- The Nikkei index fell, and US stock futures are heading higher
- Oil prices decline despite the Israeli attack on Gaza
- The Federal Reserve, Bank of England and Bank of Japan hold meetings this week
- Apple’s profits outpace US payrolls
LONDON (Reuters) – European stock indexes opened slightly higher on Monday as investors focused on interest rate expectations ahead of a busy week of central bank meetings and economic data.
Investors are awaiting the results of the meetings of the Bank of Japan on Tuesday, the US Federal Reserve on Wednesday, and the Bank of England on Thursday, in addition to Chinese manufacturing data on Tuesday and key US jobs data on Tuesday. On Friday, they will all be scrutinized for any evidence that central banks have raised interest rates enough to combat inflation and can look to ease monetary policy again.
Earnings season also continues with Apple, Airbnb, McDonald’s, Moderna, and Eli Lilly & Co among several reporting this week.
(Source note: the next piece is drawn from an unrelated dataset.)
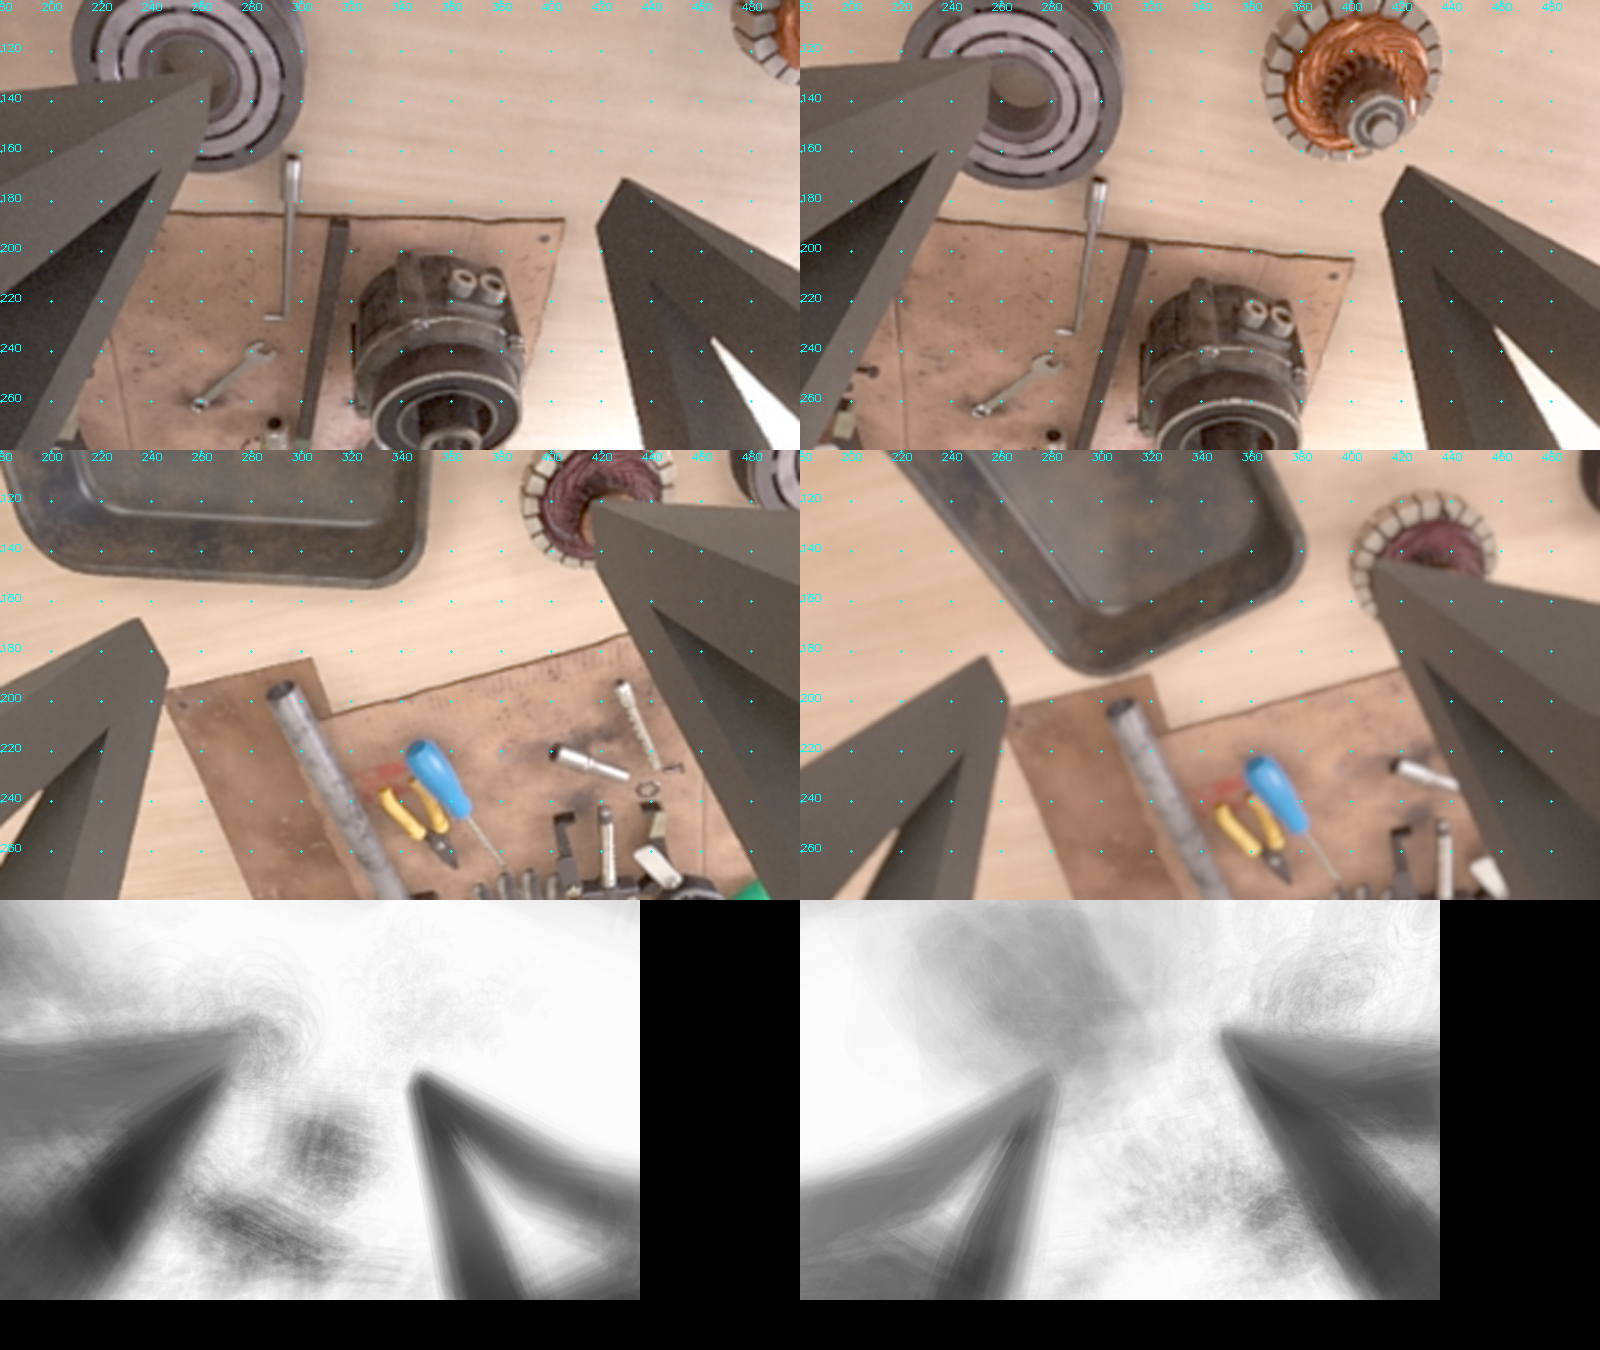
The results so far have been disappointing, contributing to the S&P 500 falling into correction territory (.SPX).
At 0834 GMT, the MSCI world equity index was little changed, up 0.3% on the day but still near its lowest level since late March (.MIWD00000PUS).
Stocks were weak in Asian trading, with MSCI’s broadest index of Asia-Pacific shares outside Japan (.MIAPJ0000PUS) up just 0.1%, after hitting a one-year low last week.
The European STOXX 600 rose 0.7% (.STOXX) and London’s FTSE 100 rose 0.8% (.FTSE).
Sami Char, head of the market, said that the market is looking forward to “central banks’ confirmation of the interest rate peak policy and any indication that may lead to the belief that central banks may be in a position to cut (interest rates) by the middle of next year.” Economist at Lombard Odier.
Japan’s Nikkei (.N225) fell 0.95% amid speculation that the Bank of Japan may adjust its yield curve control policy when it concludes its two-day policy meeting on Tuesday.
Many analysts expect the central bank to raise its inflation forecast to 2.0%, but are unsure whether it will finally relinquish control of the yield curve in the face of market pressures on bonds. Yields have already reached their highest levels since 2013 at 0.89%.
In the euro zone, government bond yields fell, with Germany’s benchmark 10-year yield falling 5 basis points to 2.787%.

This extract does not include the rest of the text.